A new, more favorable singles rate table was adopted
in response to protests that the system of splitting
income between spouses discriminated against singles.
This claim of discrimination grew out of a comparison
between the tax paid by a married couple and the tax
on a single person with the same income. Since the tax
on a single person was higher than the sum of the
taxes on the two married persons, the tax system was
said to impose a "tax on remaining single."
Those complaining about a "tax on remaining
single" apparently considered a married couple as one
taxpayer instead of two, treating one spouse as the real
taxpayer and the other, typically the wife,
as the "tax shelter." Whether this outlook
was ultimately based on outrageous
sexism, unabashed self-interest on the
part of singles or mere logical error is
unclear. But it is clear that the
philosophical position that formed the
basis for the 1969 attack on marital
income splitting was bankrupt both then
and now, and Congress ought to admit its
mistake and fix the problem.
The good news is that the leading
GOP proposal to reduce the
marriage penalty is based on a
partial return to the pre-1969 system of
taxing married couples as if each spouse were a single
person earning half the total family income. Its
sponsors, Reps. Jerry Weller (R-Ill.), David McIntosh
(R-Ind.), Wally Herger (R-Cal.) and Bob Riley (R-Ind.), should be commended for that--and for
rejecting foolish so-called solutions like optional
separate filing that create more problems than they
solve. The Weller bill respects both married and
unmarried persons as individuals while preserving the
important principle that couples with equivalent
incomes should pay the same amount in taxes.
The bad news is that these GOP advocates for
reducing the marriage penalty have a second, unrelated
agenda.
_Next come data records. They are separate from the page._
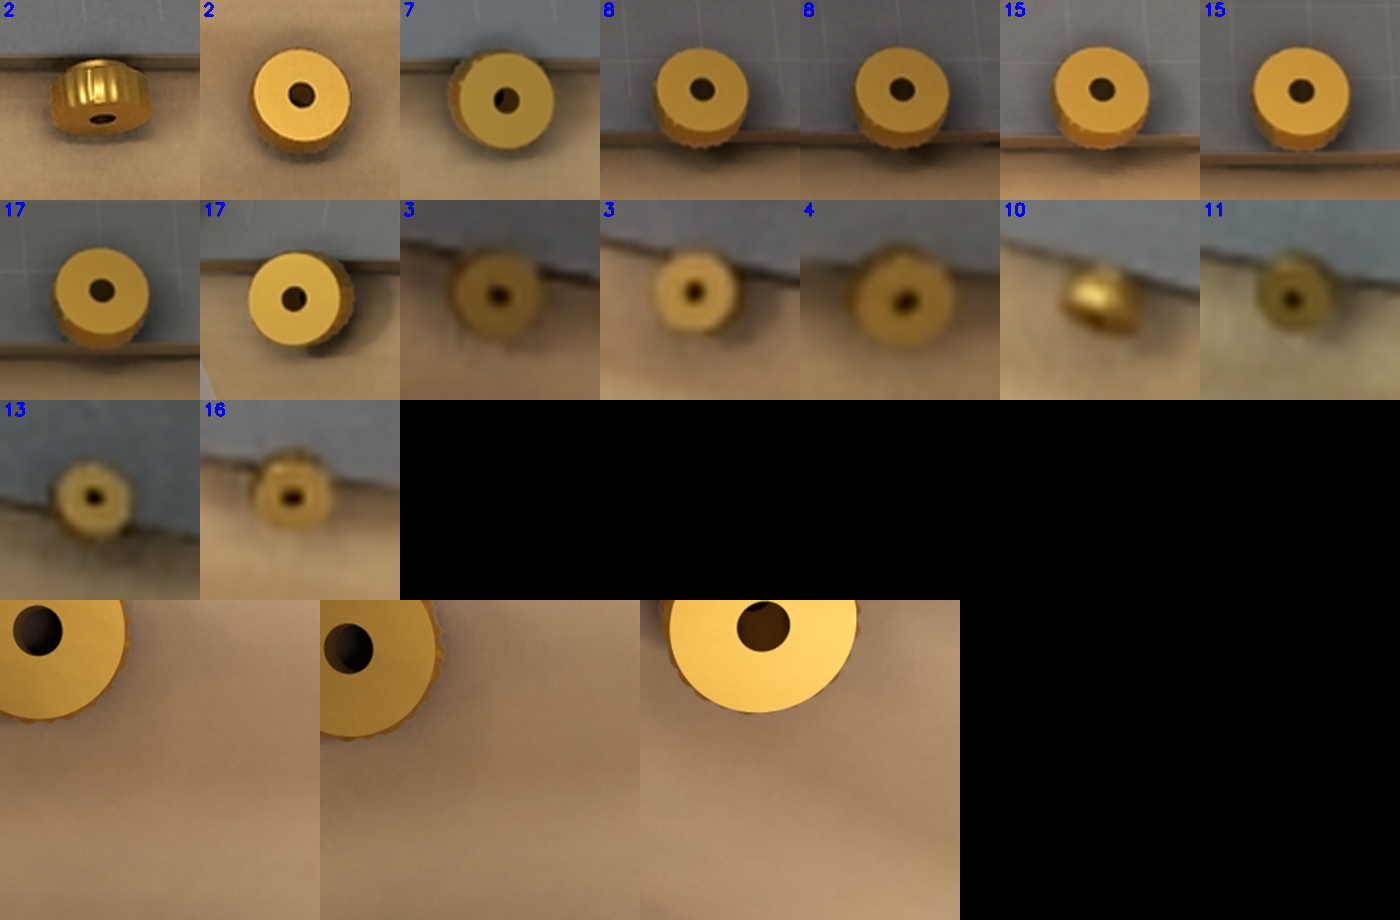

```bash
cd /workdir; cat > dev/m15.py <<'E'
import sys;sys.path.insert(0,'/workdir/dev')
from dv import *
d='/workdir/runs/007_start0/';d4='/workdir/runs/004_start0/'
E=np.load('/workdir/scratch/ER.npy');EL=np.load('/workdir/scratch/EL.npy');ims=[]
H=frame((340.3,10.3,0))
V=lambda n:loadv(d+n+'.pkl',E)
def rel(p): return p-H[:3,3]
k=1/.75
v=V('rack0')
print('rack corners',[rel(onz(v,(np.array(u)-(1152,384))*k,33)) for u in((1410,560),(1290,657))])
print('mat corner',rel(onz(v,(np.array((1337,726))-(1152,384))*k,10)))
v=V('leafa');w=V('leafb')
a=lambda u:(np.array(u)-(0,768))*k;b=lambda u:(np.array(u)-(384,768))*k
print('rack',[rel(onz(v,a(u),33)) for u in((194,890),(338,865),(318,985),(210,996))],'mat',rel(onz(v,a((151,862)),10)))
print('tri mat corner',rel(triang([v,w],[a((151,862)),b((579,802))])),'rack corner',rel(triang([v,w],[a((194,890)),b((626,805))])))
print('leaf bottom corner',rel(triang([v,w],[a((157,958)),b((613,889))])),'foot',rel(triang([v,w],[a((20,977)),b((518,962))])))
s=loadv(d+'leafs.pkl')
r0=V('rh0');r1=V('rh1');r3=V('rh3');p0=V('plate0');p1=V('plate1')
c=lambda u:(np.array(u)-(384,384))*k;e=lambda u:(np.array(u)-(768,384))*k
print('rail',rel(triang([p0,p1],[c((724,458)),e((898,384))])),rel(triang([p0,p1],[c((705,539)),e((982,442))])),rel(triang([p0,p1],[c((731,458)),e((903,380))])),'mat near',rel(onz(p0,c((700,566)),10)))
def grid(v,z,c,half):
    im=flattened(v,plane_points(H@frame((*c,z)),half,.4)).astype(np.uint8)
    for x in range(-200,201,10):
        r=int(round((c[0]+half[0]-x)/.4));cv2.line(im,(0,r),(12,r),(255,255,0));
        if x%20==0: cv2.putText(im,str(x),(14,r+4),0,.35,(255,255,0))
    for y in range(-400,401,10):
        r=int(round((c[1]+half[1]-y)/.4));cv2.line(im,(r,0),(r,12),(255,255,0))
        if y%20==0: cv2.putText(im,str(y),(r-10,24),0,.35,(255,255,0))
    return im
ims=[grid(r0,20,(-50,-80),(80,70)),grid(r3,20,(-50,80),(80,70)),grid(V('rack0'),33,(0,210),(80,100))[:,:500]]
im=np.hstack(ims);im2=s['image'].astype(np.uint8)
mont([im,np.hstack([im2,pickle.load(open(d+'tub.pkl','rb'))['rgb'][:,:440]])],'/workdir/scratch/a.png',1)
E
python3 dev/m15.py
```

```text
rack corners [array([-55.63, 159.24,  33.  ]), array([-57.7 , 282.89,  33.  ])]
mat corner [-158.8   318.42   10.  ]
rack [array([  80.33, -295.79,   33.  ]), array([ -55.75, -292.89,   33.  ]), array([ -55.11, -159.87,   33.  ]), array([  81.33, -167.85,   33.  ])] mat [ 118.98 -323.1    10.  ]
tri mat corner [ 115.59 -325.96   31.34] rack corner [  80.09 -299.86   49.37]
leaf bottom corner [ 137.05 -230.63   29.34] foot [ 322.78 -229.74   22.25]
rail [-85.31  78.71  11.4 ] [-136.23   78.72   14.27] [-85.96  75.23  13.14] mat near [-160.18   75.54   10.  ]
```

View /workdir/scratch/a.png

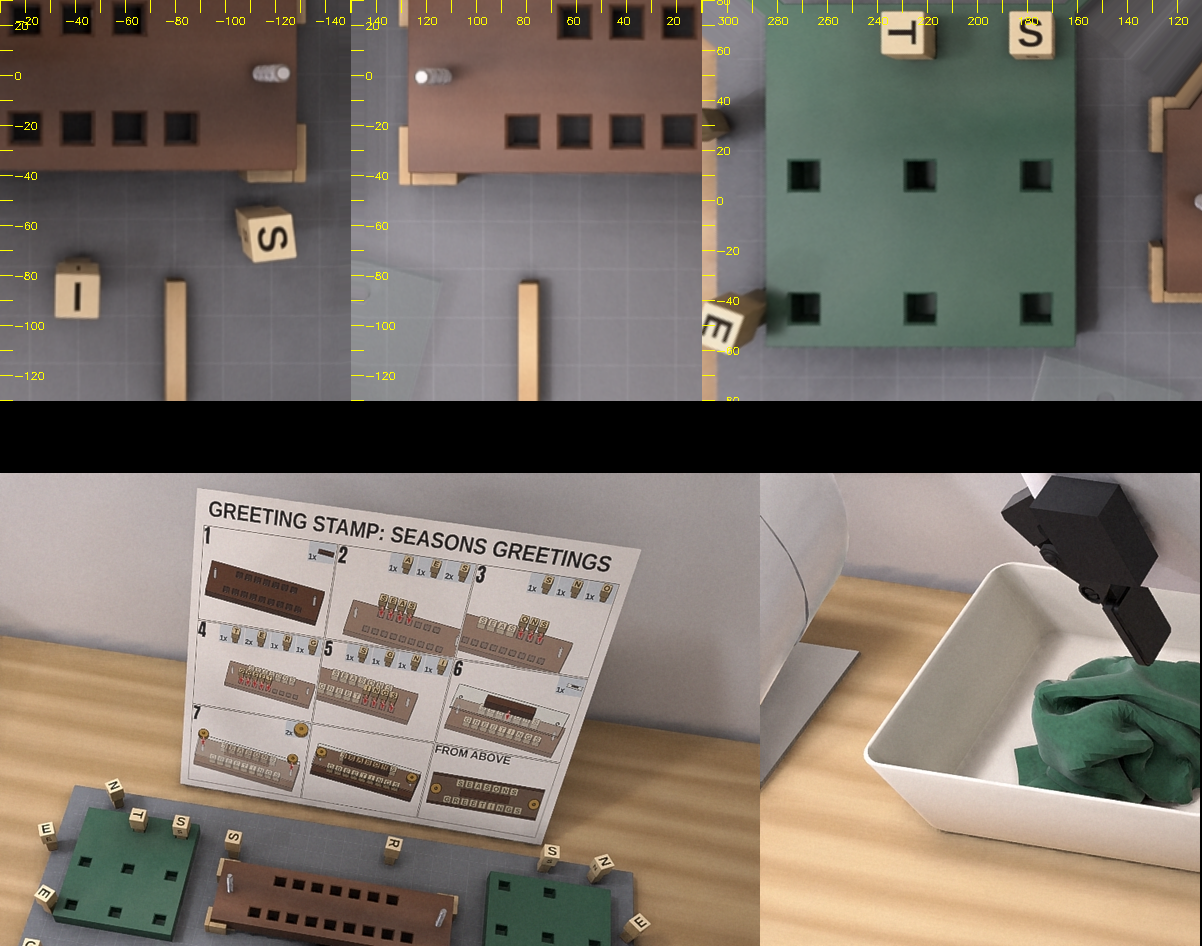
They've muddied the waters by proposing to
use marriage penalty relief as an excuse to cut taxes a
lot, mainly on the rich.
Effects of Eliminating the “Marriage Penalty”
Average Married Tax Cuts Under Two Approaches |
|
Married Income Group |
Income Range |
Average Income |
GOP Plan |
Neutral Plan |
|
Lowest 20% |
Less Than
$26,000 |
$ 17,300 |
$ -44 |
$ –36 |
|
Second 20% |
$26,000 – 42,000 |
33,700 |
-143 |
–116 |
|
Middle 20% |
$42,000 – 60,000 |
50,100 |
-144 |
–117 |
|
Fourth 20% |
$60,000 – 85,000 |
70,500 |
-685 |
–400 |
|
Next 15% |
$85,000 – 163,000 |
110,500 |
-1,047 |
–493 |
|
Next 4% |
$163,000 – 409,000 |
236,400 |
-2,259 |
–659 |
|
Top 1% |
$409,000 or more |
1,086,000 |
-10,884 |
–613 |
Notes: Tax cuts under the GOP plan are not offset, and therefore entail a $31 billion dollar a year reduction in government revenues. The smaller net tax cuts for marrieds under the revenue-neutral plan are offset by higher taxes on unmarried taxpayers, typically $67 more each. Citizens for Tax Justice, June 1998 |
Thus, their bill would simply cut taxes on
married couples without any offsets. Two-thirds of their proposed $31 billion a year tax
cut would go to the best-off fifth of married
couples, with average incomes of $184,000
each.
But whether we need further tax cuts--and if so for whom--is a controversial issue
that can and should be debated separately.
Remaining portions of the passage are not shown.